Last year I wrote that Pedro Almodóvar’s THE SKIN I LIVE IN was the creepiest film of 2011, well, I hadn’t seen this yet. Albeit it's creepier in a completely different (and much more preferable) way.
A intensely invested Tilda Swinton, who surpringly didn't get an Oscar nomination, stars as a woman who once was a successful author married with kids in a expensive house, but now is living in a dump of a home in a poor neighborhood.
How did she get there? Bit by bit her flashbacks tell us what happened, but the movie takes its sweet time in revealing the actual event. We can tell something incredibly tragic happened, as glimpses show a police scene with a crowd of shocked, crying people reacting to something offscreen.
It obviously has something to do with Swinton and husband John C. Reilly's first born, a nightmare of a child who stonewalls his mother, vandalizes her office, and puts his sister's hamster in the garbage disposal - just a few examples of his awful behaviour.
But Swinton is no great mother here. She dislikes the kid right from the start - she prefers the sound of a jackhammer in the street to her constantly screaming baby. Which is understandable, but less comprehensible is how Reilly is so oblivious to his wife and son's issues. Reilly is more involved with encouraging the boy's interest in archery, which you can sense will be very important later on.
The present day Swinton works an entry level position at a travel agency, and suffers through her lonely existence in which she is apparently octracized by the entire community.
This is one of the most draining, and often extremely unpleasant movies of recent memory, but it's also one of the most compelling without a dull moment right up until the end.
Swinton's performance is a study of focused anquish. I felt myself loathing her, yet at the same time I had equal feelings of pity and pain for the tortured character.
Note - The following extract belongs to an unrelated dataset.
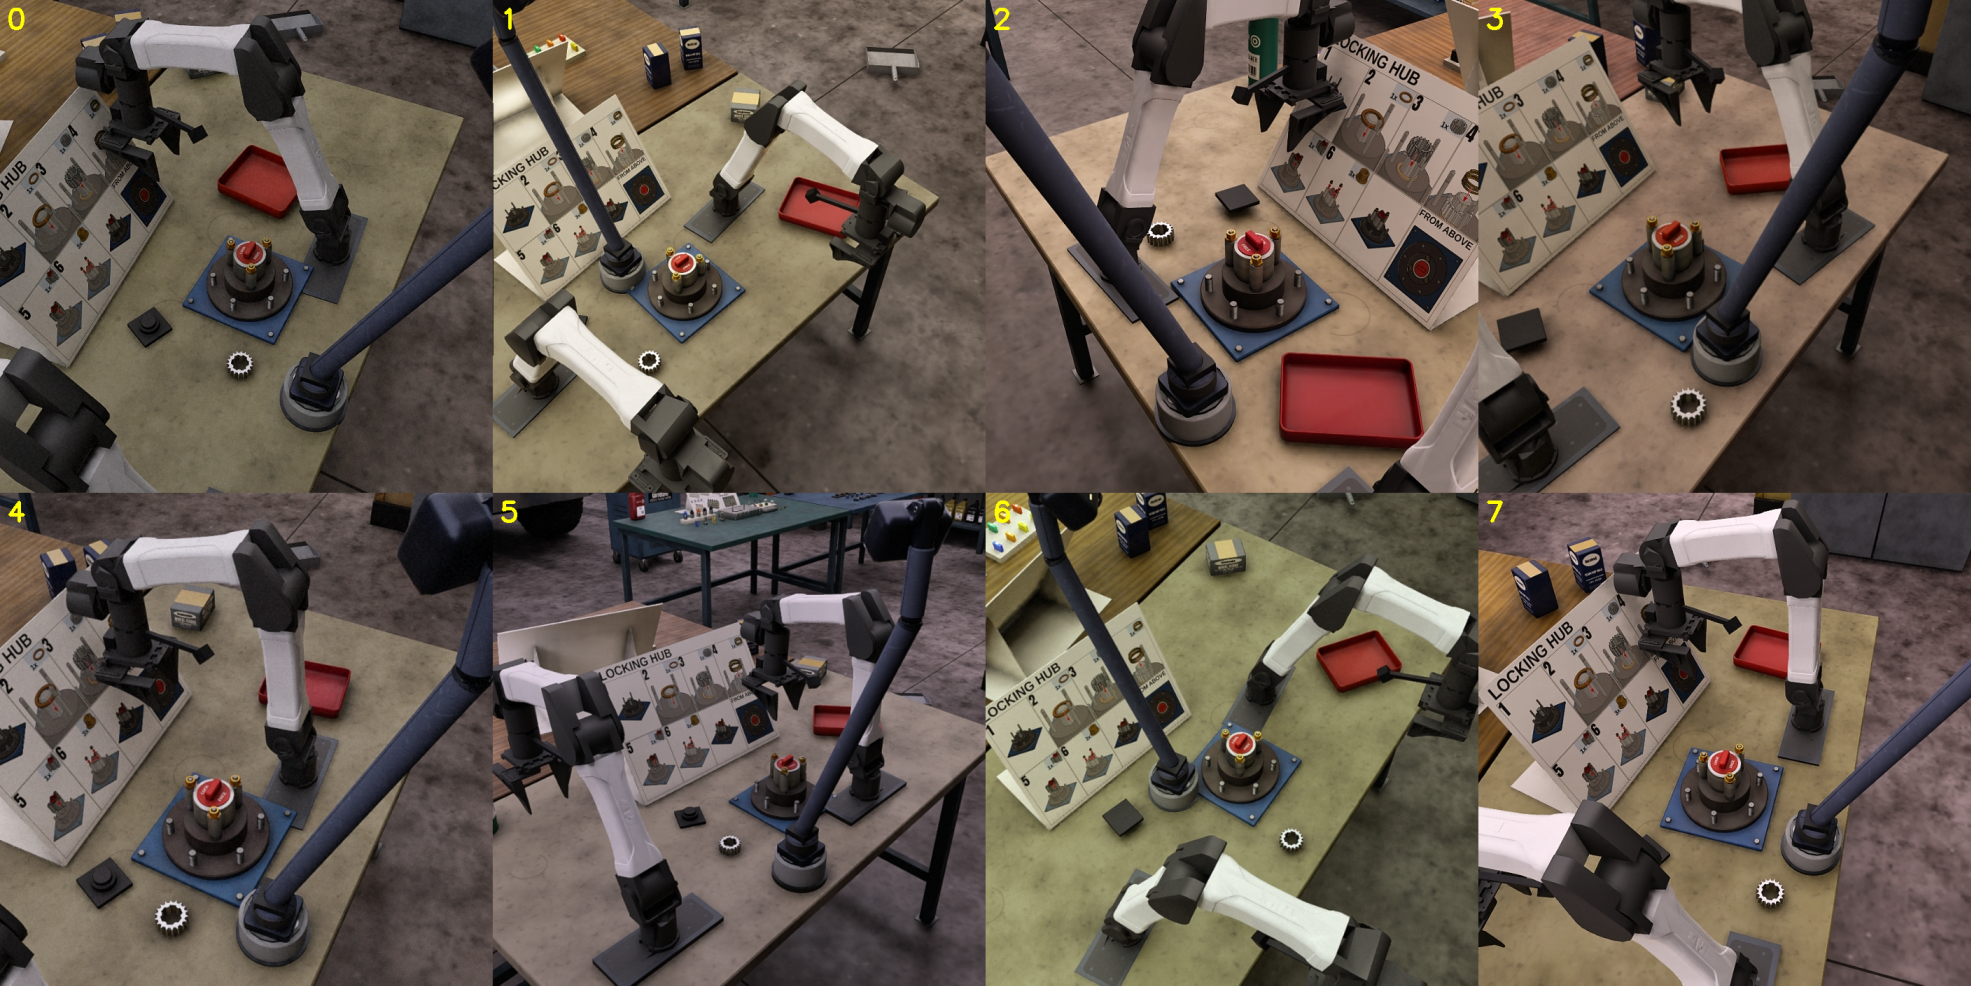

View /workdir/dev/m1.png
As I'm still processing it, I'm not sure if there was more humor in this picture than I grasped when watching it. Some of the soundtrack choices, like the Beach Boys' "In My Room" playing over a scene with Swinton snooping in her son's bedroom, made me think the film was trying to be too clever for its own good, but they didn't make me cringe like the stuff that was supposed to make me cringe.
I can't remember the last time I was so excruciatingly entertained. I kept cringing in advance of finding out what the kid (mostly played as a teenager by the effectively dead-eyed and acerbic Ezra Miller) did that was so horrific.
It may be a bit anti-climatic when it gets there, but the finely-crafted construction of the film doesn't falter, especially when concluding with a stirring, and blinding, final shot.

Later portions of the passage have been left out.